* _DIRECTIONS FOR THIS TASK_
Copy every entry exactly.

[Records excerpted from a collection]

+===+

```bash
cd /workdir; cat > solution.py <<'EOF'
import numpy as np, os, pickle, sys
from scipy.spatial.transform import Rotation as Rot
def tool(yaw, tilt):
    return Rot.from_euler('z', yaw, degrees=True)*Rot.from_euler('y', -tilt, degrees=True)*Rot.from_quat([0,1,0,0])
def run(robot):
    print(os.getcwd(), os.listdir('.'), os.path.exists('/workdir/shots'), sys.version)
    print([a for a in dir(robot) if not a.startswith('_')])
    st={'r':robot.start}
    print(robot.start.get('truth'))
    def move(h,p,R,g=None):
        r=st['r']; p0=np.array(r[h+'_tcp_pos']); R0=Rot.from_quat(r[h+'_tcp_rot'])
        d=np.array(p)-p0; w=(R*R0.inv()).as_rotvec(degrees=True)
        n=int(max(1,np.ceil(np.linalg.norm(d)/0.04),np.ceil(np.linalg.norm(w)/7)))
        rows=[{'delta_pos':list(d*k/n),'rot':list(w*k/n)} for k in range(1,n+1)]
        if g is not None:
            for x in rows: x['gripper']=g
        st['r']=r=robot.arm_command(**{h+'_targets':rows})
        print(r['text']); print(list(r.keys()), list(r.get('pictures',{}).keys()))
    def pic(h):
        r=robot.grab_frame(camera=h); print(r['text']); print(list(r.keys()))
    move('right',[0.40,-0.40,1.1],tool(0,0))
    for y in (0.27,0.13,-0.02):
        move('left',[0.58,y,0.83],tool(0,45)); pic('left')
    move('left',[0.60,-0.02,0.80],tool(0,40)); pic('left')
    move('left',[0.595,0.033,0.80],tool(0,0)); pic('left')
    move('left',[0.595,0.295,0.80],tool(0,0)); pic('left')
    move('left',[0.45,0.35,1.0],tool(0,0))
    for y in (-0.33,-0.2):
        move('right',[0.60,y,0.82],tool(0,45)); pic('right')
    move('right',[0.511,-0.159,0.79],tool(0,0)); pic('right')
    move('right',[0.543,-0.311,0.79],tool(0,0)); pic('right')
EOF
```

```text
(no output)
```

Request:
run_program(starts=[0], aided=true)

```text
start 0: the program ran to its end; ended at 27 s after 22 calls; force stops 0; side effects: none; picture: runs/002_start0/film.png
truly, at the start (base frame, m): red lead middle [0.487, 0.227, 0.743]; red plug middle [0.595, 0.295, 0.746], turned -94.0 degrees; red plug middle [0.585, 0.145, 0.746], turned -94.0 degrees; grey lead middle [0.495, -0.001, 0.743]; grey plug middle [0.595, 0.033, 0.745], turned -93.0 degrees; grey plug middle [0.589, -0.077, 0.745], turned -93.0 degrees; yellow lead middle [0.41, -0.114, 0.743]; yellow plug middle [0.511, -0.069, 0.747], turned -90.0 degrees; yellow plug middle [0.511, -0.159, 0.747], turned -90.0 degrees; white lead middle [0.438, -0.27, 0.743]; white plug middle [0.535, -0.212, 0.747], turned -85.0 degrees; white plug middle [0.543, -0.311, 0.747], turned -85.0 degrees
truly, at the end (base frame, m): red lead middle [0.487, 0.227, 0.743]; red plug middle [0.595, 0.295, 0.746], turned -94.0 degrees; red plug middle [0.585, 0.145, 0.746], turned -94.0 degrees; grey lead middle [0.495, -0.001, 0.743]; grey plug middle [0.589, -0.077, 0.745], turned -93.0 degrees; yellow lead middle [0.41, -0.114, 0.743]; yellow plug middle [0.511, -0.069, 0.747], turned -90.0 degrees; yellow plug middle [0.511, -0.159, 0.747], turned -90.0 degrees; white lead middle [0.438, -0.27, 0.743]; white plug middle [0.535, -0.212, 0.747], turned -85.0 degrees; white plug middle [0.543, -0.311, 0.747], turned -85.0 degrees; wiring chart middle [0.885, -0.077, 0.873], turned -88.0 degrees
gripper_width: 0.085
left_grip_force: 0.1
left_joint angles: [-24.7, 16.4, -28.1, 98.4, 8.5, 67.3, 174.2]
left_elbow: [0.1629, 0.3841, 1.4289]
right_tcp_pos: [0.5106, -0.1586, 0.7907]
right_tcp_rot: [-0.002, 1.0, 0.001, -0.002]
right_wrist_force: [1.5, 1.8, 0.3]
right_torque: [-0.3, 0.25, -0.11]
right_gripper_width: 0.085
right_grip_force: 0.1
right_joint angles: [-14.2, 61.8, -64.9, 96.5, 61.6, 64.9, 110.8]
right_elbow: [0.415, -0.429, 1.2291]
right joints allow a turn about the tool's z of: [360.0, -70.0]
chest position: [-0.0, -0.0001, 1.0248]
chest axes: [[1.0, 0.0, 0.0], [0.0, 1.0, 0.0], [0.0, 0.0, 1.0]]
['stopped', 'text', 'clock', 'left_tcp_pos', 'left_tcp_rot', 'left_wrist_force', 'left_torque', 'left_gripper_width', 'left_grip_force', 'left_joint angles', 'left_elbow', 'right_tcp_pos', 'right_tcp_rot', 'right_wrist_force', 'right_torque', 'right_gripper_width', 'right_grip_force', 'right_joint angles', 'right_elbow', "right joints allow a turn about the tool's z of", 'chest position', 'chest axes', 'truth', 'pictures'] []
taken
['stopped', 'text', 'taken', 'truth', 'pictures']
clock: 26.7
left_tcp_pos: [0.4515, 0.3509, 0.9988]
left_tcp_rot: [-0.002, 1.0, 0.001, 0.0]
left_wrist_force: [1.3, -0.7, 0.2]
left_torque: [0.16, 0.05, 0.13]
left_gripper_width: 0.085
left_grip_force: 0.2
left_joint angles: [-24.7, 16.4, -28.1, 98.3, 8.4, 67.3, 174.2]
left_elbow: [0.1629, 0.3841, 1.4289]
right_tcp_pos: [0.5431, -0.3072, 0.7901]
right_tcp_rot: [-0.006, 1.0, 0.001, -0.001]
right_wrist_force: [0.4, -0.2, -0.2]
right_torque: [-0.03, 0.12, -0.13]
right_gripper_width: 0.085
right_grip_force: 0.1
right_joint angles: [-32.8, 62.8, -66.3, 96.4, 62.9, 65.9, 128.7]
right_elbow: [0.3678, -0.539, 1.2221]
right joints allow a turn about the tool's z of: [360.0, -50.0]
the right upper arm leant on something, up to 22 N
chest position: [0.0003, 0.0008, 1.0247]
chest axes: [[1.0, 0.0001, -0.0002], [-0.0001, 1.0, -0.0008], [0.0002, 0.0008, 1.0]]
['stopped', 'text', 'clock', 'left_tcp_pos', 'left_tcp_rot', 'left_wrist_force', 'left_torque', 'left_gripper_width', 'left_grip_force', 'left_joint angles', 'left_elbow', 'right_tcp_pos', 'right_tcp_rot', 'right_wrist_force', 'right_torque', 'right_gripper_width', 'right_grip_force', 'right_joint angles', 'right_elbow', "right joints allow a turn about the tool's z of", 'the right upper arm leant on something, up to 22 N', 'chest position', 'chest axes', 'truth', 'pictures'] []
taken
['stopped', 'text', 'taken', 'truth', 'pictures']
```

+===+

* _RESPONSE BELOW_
```bash
cd /workdir; cat > solution.py <<'EOF'
import numpy as np, os, pickle, sys
from scipy.spatial.transform import Rotation as Rot
def tool(yaw, tilt):
    return Rot.from_euler('z', yaw, degrees=True)*Rot.from_euler('y', -tilt, degrees=True)*Rot.from_quat([0,1,0,0])
def run(robot):
    print(os.getcwd(), os.listdir('.'), os.path.exists('/workdir/shots'), sys.version)
    print([a for a in dir(robot) if not a.startswith('_')])
    st={'r':robot.start}
    print(robot.start.get('truth'))
    def move(h,p,R,g=None):
        r=st['r']; p0=np.array(r[h+'_tcp_pos']); R0=Rot.from_quat(r[h+'_tcp_rot'])
        d=np.array(p)-p0; w=(R*R0.inv()).as_rotvec(degrees=True)
        n=int(max(1,np.ceil(np.linalg.norm(d)/0.04),np.ceil(np.linalg.norm(w)/7)))
        rows=[{'delta_pos':list(d*k/n),'rot':list(w*k/n)} for k in range(1,n+1)]
        if g is not None:
            for x in rows: x['gripper']=g
        st['r']=r=robot.arm_command(**{h+'_targets':rows})
        print(r['text']); print(list(r.keys()), list(r.get('pictures',{}).keys()))
    def pic(h):
        r=robot.grab_frame(camera=h); print(r['text']); print(list(r.keys()))
    move('right',[0.40,-0.40,1.1],tool(0,0))
    for y in (0.27,0.13,-0.02):
        move('left',[0.58,y,0.83],tool(0,45)); pic('left')
    move('left',[0.60,-0.02,0.80],tool(0,40)); pic('left')
    move('left',[0.595,0.033,0.80],tool(0,0)); pic('left')
    move('left',[0.595,0.295,0.80],tool(0,0)); pic('left')
    move('left',[0.45,0.35,1.0],tool(0,0))
    for y in (-0.33,-0.2):
        move('right',[0.60,y,0.82],tool(0,45)); pic('right')
    move('right',[0.511,-0.159,0.79],tool(0,0)); pic('right')
    move('right',[0.543,-0.311,0.79],tool(0,0)); pic('right')
EOF
```

```text
(no output)
```

Request:
run_program(starts=[0], aided=true)

```text
start 0: the program ran to its end; ended at 27 s after 22 calls; force stops 0; side effects: none; picture: runs/002_start0/film.png
truly, at the start (base frame, m): red lead middle [0.487, 0.227, 0.743]; red plug middle [0.595, 0.295, 0.746], turned -94.0 degrees; red plug middle [0.585, 0.145, 0.746], turned -94.0 degrees; grey lead middle [0.495, -0.001, 0.743]; grey plug middle [0.595, 0.033, 0.745], turned -93.0 degrees; grey plug middle [0.589, -0.077, 0.745], turned -93.0 degrees; yellow lead middle [0.41, -0.114, 0.743]; yellow plug middle [0.511, -0.069, 0.747], turned -90.0 degrees; yellow plug middle [0.511, -0.159, 0.747], turned -90.0 degrees; white lead middle [0.438, -0.27, 0.743]; white plug middle [0.535, -0.212, 0.747], turned -85.0 degrees; white plug middle [0.543, -0.311, 0.747], turned -85.0 degrees
truly, at the end (base frame, m): red lead middle [0.487, 0.227, 0.743]; red plug middle [0.595, 0.295, 0.746], turned -94.0 degrees; red plug middle [0.585, 0.145, 0.746], turned -94.0 degrees; grey lead middle [0.495, -0.001, 0.743]; grey plug middle [0.589, -0.077, 0.745], turned -93.0 degrees; yellow lead middle [0.41, -0.114, 0.743]; yellow plug middle [0.511, -0.069, 0.747], turned -90.0 degrees; yellow plug middle [0.511, -0.159, 0.747], turned -90.0 degrees; white lead middle [0.438, -0.27, 0.743]; white plug middle [0.535, -0.212, 0.747], turned -85.0 degrees; white plug middle [0.543, -0.311, 0.747], turned -85.0 degrees; wiring chart middle [0.885, -0.077, 0.873], turned -88.0 degrees
gripper_width: 0.085
left_grip_force: 0.1
left_joint angles: [-24.7, 16.4, -28.1, 98.4, 8.5, 67.3, 174.2]
left_elbow: [0.1629, 0.3841, 1.4289]
right_tcp_pos: [0.5106, -0.1586, 0.7907]
right_tcp_rot: [-0.002, 1.0, 0.001, -0.002]
right_wrist_force: [1.5, 1.8, 0.3]
right_torque: [-0.3, 0.25, -0.11]
right_gripper_width: 0.085
right_grip_force: 0.1
right_joint angles: [-14.2, 61.8, -64.9, 96.5, 61.6, 64.9, 110.8]
right_elbow: [0.415, -0.429, 1.2291]
right joints allow a turn about the tool's z of: [360.0, -70.0]
chest position: [-0.0, -0.0001, 1.0248]
chest axes: [[1.0, 0.0, 0.0], [0.0, 1.0, 0.0], [0.0, 0.0, 1.0]]
['stopped', 'text', 'clock', 'left_tcp_pos', 'left_tcp_rot', 'left_wrist_force', 'left_torque', 'left_gripper_width', 'left_grip_force', 'left_joint angles', 'left_elbow', 'right_tcp_pos', 'right_tcp_rot', 'right_wrist_force', 'right_torque', 'right_gripper_width', 'right_grip_force', 'right_joint angles', 'right_elbow', "right joints allow a turn about the tool's z of", 'chest position', 'chest axes', 'truth', 'pictures'] []
taken
['stopped', 'text', 'taken', 'truth', 'pictures']
clock: 26.7
left_tcp_pos: [0.4515, 0.3509, 0.9988]
left_tcp_rot: [-0.002, 1.0, 0.001, 0.0]
left_wrist_force: [1.3, -0.7, 0.2]
left_torque: [0.16, 0.05, 0.13]
left_gripper_width: 0.085
left_grip_force: 0.2
left_joint angles: [-24.7, 16.4, -28.1, 98.3, 8.4, 67.3, 174.2]
left_elbow: [0.1629, 0.3841, 1.4289]
right_tcp_pos: [0.5431, -0.3072, 0.7901]
right_tcp_rot: [-0.006, 1.0, 0.001, -0.001]
right_wrist_force: [0.4, -0.2, -0.2]
right_torque: [-0.03, 0.12, -0.13]
right_gripper_width: 0.085
right_grip_force: 0.1
right_joint angles: [-32.8, 62.8, -66.3, 96.4, 62.9, 65.9, 128.7]
right_elbow: [0.3678, -0.539, 1.2221]
right joints allow a turn about the tool's z of: [360.0, -50.0]
the right upper arm leant on something, up to 22 N
chest position: [0.0003, 0.0008, 1.0247]
chest axes: [[1.0, 0.0001, -0.0002], [-0.0001, 1.0, -0.0008], [0.0002, 0.0008, 1.0]]
['stopped', 'text', 'clock', 'left_tcp_pos', 'left_tcp_rot', 'left_wrist_force', 'left_torque', 'left_gripper_width', 'left_grip_force', 'left_joint angles', 'left_elbow', 'right_tcp_pos', 'right_tcp_rot', 'right_wrist_force', 'right_torque', 'right_gripper_width', 'right_grip_force', 'right_joint angles', 'right_elbow', "right joints allow a turn about the tool's z of", 'the right upper arm leant on something, up to 22 N', 'chest position', 'chest axes', 'truth', 'pictures'] []
taken
['stopped', 'text', 'taken', 'truth', 'pictures']
```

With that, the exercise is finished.